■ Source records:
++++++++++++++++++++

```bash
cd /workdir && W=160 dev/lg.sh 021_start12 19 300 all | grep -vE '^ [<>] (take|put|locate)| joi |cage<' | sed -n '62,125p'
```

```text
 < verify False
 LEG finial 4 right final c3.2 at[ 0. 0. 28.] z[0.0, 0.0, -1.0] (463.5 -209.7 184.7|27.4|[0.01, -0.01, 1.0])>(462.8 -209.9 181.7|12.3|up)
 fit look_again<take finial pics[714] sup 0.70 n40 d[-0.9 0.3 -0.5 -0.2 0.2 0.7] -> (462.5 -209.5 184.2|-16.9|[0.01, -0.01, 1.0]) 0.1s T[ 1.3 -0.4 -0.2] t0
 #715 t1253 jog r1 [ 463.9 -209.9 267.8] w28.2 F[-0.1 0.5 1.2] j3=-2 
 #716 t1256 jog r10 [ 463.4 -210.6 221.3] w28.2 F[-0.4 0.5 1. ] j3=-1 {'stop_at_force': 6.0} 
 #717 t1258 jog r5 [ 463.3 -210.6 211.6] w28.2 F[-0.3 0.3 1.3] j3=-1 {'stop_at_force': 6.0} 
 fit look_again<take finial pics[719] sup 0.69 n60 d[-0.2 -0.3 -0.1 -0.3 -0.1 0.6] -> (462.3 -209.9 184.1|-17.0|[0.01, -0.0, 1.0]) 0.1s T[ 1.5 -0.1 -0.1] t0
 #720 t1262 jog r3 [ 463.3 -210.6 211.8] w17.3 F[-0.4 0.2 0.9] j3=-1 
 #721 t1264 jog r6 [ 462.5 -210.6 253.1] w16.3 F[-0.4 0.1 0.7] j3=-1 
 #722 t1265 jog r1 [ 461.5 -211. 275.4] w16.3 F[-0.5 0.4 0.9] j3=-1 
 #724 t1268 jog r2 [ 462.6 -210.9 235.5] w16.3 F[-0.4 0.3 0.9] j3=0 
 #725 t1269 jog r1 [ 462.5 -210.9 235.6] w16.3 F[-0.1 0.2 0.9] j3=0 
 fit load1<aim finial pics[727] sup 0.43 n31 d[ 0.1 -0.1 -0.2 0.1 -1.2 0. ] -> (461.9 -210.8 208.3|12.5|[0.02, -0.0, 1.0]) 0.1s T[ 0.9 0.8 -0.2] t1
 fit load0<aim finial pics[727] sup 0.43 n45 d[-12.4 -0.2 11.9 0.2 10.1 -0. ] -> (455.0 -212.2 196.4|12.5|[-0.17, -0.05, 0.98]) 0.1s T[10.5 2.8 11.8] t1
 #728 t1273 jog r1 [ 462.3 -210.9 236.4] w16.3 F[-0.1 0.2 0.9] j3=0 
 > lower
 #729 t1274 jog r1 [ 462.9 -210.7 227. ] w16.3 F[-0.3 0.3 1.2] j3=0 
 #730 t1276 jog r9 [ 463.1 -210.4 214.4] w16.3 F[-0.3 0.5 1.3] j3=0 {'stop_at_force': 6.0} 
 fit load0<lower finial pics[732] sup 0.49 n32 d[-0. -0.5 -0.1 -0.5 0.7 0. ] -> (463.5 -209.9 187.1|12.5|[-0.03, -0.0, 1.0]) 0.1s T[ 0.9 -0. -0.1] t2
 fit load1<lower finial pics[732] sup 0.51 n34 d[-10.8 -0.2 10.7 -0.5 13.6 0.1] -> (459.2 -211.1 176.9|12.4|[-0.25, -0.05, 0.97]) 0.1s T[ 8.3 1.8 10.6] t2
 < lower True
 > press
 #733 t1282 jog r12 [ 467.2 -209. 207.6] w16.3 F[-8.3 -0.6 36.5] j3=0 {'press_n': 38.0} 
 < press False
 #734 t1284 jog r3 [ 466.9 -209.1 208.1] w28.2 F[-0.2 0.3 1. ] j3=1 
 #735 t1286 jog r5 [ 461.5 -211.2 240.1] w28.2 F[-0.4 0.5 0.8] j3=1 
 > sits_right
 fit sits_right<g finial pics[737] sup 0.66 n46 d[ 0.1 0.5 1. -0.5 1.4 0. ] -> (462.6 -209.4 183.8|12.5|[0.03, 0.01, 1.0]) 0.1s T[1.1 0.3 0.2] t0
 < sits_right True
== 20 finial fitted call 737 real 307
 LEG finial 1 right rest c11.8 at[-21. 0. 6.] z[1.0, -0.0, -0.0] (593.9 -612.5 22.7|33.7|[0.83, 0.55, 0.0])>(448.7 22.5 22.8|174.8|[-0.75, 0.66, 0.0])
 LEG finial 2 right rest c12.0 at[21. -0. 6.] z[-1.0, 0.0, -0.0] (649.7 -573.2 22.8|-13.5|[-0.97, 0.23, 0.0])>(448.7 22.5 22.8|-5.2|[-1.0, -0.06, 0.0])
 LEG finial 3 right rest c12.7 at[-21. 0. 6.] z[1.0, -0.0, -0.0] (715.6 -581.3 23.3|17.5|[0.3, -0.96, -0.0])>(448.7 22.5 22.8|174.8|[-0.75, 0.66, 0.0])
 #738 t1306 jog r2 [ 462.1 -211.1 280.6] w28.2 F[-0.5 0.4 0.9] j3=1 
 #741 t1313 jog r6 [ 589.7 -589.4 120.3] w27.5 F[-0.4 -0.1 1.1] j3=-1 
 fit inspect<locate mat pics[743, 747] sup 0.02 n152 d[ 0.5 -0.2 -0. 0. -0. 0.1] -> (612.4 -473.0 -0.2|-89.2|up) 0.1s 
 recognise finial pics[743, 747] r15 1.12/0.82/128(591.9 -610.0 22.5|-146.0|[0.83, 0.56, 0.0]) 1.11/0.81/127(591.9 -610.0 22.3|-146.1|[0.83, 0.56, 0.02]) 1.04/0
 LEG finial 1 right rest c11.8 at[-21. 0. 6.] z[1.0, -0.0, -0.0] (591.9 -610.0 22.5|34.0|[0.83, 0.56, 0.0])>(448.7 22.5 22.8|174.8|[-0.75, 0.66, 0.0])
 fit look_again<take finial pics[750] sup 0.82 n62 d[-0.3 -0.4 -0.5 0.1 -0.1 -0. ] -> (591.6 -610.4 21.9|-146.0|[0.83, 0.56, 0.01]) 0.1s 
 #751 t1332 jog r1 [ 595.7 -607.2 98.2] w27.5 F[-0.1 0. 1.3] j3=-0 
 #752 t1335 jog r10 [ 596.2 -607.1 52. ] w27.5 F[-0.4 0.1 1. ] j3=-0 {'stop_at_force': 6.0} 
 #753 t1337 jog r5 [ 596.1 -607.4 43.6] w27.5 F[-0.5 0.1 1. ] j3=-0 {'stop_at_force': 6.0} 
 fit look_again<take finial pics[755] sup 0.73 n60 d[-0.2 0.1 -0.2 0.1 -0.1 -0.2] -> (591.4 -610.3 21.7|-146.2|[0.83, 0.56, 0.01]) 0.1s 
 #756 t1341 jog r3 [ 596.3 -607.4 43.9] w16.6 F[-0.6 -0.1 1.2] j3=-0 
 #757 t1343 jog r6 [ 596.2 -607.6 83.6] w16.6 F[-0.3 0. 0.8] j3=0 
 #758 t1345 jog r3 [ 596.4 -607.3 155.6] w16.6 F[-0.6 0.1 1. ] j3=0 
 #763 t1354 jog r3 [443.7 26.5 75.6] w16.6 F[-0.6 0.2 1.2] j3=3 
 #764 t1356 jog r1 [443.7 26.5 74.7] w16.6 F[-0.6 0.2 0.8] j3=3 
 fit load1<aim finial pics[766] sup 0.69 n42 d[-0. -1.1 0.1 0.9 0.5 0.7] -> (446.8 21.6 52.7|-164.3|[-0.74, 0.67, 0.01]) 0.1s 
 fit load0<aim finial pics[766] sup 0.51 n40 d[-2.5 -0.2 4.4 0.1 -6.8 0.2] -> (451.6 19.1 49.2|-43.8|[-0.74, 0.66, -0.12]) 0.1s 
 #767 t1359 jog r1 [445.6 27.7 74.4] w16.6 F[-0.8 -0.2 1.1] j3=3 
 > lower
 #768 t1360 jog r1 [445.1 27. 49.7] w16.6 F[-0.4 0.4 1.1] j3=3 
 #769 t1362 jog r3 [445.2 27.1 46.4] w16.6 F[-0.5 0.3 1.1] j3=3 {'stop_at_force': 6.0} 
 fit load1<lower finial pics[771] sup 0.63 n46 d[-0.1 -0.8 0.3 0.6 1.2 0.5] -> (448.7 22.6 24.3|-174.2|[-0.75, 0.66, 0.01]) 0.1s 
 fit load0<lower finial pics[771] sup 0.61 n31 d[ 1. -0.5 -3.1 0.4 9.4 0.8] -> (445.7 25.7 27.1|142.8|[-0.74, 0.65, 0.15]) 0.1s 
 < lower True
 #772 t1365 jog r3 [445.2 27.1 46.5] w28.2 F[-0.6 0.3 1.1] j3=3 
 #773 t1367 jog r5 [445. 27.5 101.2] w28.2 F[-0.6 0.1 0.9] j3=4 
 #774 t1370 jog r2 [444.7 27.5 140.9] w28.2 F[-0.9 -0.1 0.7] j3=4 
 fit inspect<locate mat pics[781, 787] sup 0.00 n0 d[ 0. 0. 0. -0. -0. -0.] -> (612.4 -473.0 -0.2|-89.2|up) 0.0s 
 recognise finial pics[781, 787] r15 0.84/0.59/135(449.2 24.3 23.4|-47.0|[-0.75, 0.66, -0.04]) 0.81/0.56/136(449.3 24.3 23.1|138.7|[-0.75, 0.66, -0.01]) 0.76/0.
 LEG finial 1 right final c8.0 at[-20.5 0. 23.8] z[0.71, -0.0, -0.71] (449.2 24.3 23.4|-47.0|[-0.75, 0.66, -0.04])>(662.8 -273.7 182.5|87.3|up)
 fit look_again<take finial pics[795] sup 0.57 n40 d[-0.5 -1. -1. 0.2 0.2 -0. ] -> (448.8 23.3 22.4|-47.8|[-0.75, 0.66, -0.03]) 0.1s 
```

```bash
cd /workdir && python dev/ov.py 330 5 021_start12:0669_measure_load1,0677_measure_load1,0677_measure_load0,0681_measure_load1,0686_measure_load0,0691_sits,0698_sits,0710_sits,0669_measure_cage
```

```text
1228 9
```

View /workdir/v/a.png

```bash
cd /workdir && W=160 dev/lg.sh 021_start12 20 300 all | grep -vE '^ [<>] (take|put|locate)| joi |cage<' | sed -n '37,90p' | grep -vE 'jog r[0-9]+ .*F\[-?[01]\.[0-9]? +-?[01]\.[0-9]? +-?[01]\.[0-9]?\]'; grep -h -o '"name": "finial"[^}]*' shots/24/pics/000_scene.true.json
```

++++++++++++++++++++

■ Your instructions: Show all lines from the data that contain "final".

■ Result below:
 LEG finial 4 right final c3.2 at[ 0. 0. 28.] z[0.0, 0.0, -1.0] (463.5 -209.7 184.7|27.4|[0.01, -0.01, 1.0])>(462.8 -209.9 181.7|12.3|up)
 LEG finial 1 right final c8.0 at[-20.5 0. 23.8] z[0.71, -0.0, -0.71] (449.2 24.3 23.4|-47.0|[-0.75, 0.66, -0.04])>(662.8 -273.7 182.5|87.3|up)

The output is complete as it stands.